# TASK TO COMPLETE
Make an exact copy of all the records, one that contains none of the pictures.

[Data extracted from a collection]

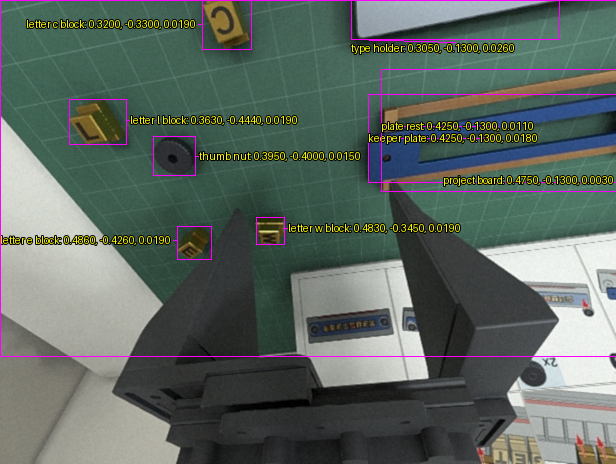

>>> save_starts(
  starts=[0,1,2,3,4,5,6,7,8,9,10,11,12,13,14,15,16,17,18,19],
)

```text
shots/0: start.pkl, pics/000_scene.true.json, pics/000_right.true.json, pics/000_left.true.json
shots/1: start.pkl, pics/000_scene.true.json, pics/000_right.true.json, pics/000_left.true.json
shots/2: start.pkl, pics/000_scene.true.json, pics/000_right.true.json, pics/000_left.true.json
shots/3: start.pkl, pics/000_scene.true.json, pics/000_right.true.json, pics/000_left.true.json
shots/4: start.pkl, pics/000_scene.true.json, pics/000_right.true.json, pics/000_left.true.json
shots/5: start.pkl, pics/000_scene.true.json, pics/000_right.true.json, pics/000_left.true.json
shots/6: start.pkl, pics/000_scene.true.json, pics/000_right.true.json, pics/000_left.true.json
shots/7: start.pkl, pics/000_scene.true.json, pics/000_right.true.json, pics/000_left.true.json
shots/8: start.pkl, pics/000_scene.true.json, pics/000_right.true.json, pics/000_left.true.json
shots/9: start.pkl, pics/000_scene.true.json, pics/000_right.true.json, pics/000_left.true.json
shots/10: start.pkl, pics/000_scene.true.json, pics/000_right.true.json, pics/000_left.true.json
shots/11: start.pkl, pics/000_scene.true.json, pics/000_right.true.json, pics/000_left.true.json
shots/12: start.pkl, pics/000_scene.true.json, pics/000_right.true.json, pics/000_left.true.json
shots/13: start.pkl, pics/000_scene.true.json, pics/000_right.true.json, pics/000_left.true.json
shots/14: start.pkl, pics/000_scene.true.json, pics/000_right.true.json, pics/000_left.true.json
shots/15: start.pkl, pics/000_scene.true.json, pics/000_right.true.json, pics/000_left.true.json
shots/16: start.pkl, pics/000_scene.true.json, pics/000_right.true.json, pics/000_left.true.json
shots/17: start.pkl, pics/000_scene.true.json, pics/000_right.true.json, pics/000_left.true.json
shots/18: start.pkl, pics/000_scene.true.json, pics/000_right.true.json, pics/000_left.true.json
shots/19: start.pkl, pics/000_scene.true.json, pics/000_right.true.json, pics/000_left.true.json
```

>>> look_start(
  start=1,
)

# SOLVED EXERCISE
>>> save_starts(
  starts=[0,1,2,3,4,5,6,7,8,9,10,11,12,13,14,15,16,17,18,19],
)

```text
shots/0: start.pkl, pics/000_scene.true.json, pics/000_right.true.json, pics/000_left.true.json
shots/1: start.pkl, pics/000_scene.true.json, pics/000_right.true.json, pics/000_left.true.json
shots/2: start.pkl, pics/000_scene.true.json, pics/000_right.true.json, pics/000_left.true.json
shots/3: start.pkl, pics/000_scene.true.json, pics/000_right.true.json, pics/000_left.true.json
shots/4: start.pkl, pics/000_scene.true.json, pics/000_right.true.json, pics/000_left.true.json
shots/5: start.pkl, pics/000_scene.true.json, pics/000_right.true.json, pics/000_left.true.json
shots/6: start.pkl, pics/000_scene.true.json, pics/000_right.true.json, pics/000_left.true.json
shots/7: start.pkl, pics/000_scene.true.json, pics/000_right.true.json, pics/000_left.true.json
shots/8: start.pkl, pics/000_scene.true.json, pics/000_right.true.json, pics/000_left.true.json
shots/9: start.pkl, pics/000_scene.true.json, pics/000_right.true.json, pics/000_left.true.json
shots/10: start.pkl, pics/000_scene.true.json, pics/000_right.true.json, pics/000_left.true.json
shots/11: start.pkl, pics/000_scene.true.json, pics/000_right.true.json, pics/000_left.true.json
shots/12: start.pkl, pics/000_scene.true.json, pics/000_right.true.json, pics/000_left.true.json
shots/13: start.pkl, pics/000_scene.true.json, pics/000_right.true.json, pics/000_left.true.json
shots/14: start.pkl, pics/000_scene.true.json, pics/000_right.true.json, pics/000_left.true.json
shots/15: start.pkl, pics/000_scene.true.json, pics/000_right.true.json, pics/000_left.true.json
shots/16: start.pkl, pics/000_scene.true.json, pics/000_right.true.json, pics/000_left.true.json
shots/17: start.pkl, pics/000_scene.true.json, pics/000_right.true.json, pics/000_left.true.json
shots/18: start.pkl, pics/000_scene.true.json, pics/000_right.true.json, pics/000_left.true.json
shots/19: start.pkl, pics/000_scene.true.json, pics/000_right.true.json, pics/000_left.true.json
```

>>> look_start(
  start=1,
)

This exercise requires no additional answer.